Science-fiction movies were everywhere at the time, and so were fantasy movies. And TV, and books, and comics. It wasn’t like I was starved for the stuff. For me, though, there was more than mere novelty in Star Wars’ interaction of advanced technology and magic (and yes, The Force was magic, at least until George Lucas waved away much of its mystique in The Phantom Menace by introducing the idea of midi-chlorians). Even at that young age, my brain was stretched by the sheer, imaginative hodgepodge of science fiction and fantasy, genres that were often mentioned in the same breath, yet seemed to have distinct rules and traditions.
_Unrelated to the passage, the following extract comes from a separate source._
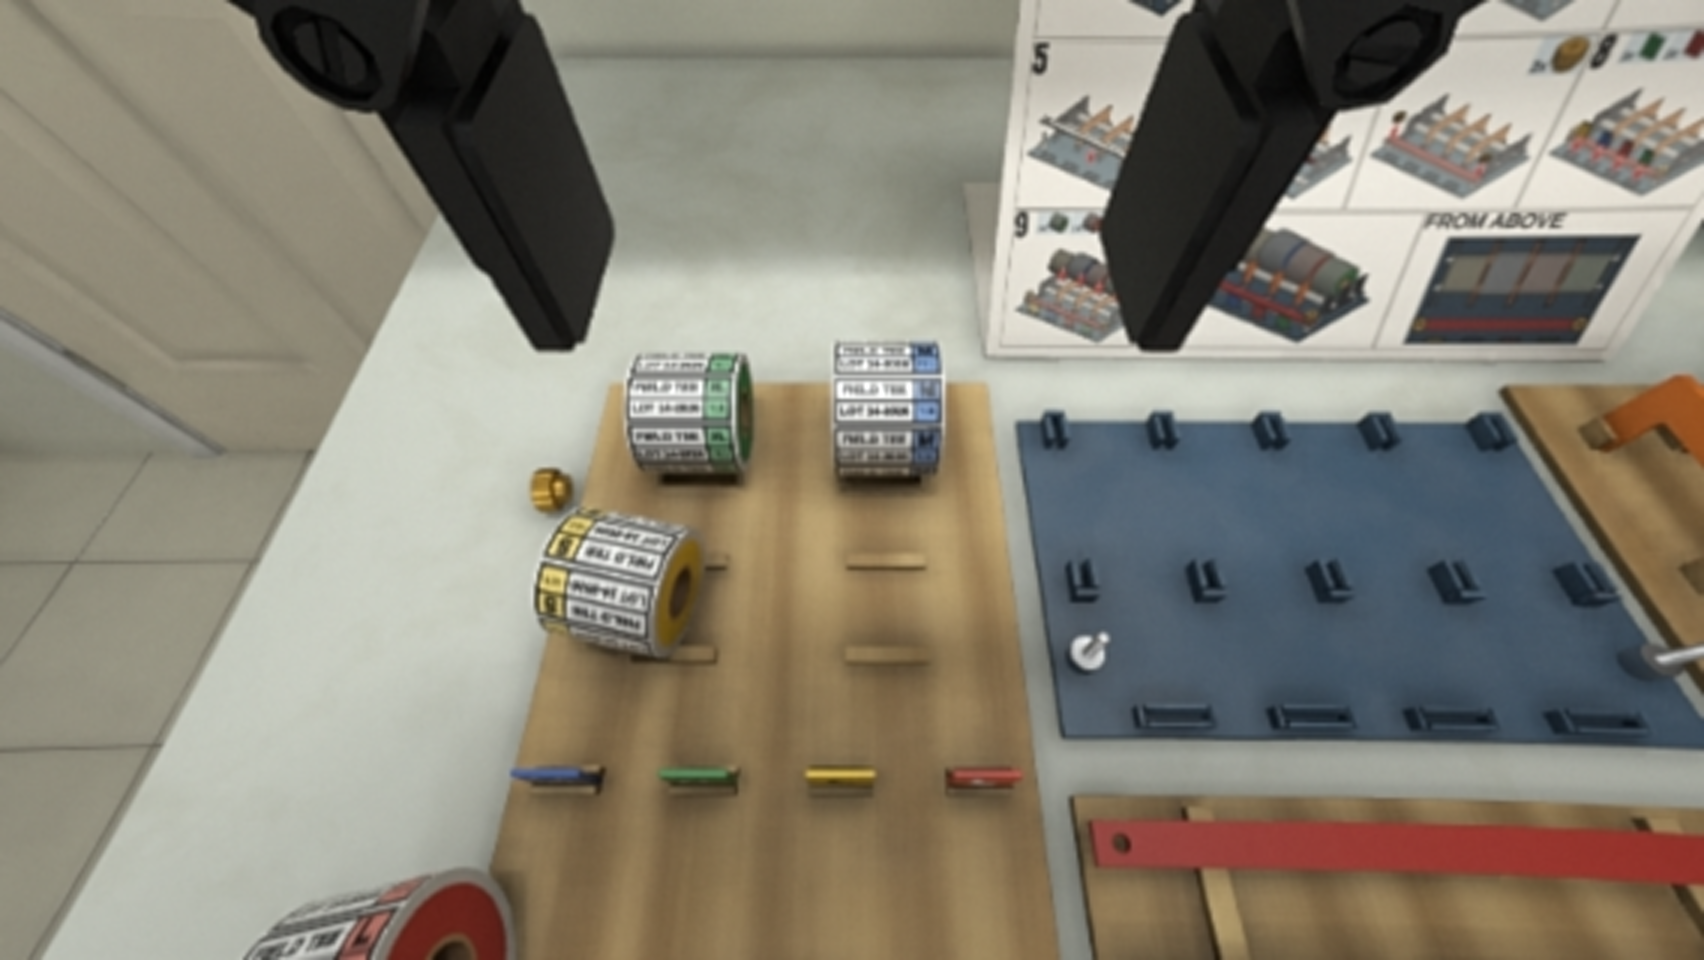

Star Wars inhabits the far end of the science-fantasy spectrum. On the surface, it’s straight science fiction, awash in robots, space stations, and aliens. Where things get wonderfully muddled is in the way The Force works its quiet, mystical presence into the tableau, serving as a cross between occult philosophy and psychic ability that sums up the Western magical tradition since the days of John Dee — that is, before the Enlightenment split alchemy into the discreet disciplines of science and magic. The story of Star Wars is an archetypal one, as anyone who’s read Joseph Campbell (or has two eyes) knows well, which makes its King Arthur-like subtext glaringly apparent — but no less revolutionary for applying such a mythic aura to big-screen science fiction.

Heller mentions a lot of great works, from Thundarr the Barbarian and ThunderCats to Viriconium and The Book of the New Sun to Krull. The mention of Thundarr the Barbarian, in particular, really took me back, though.

I’m sure the series would be quite painful to watch now as an adult, but I was pretty awed by it as a kid. I didn’t know what “post-apocalyptic” meant at the time, but Thundarr’s world (not to mention his Sunsword) was pretty mind-blowing to my younger self.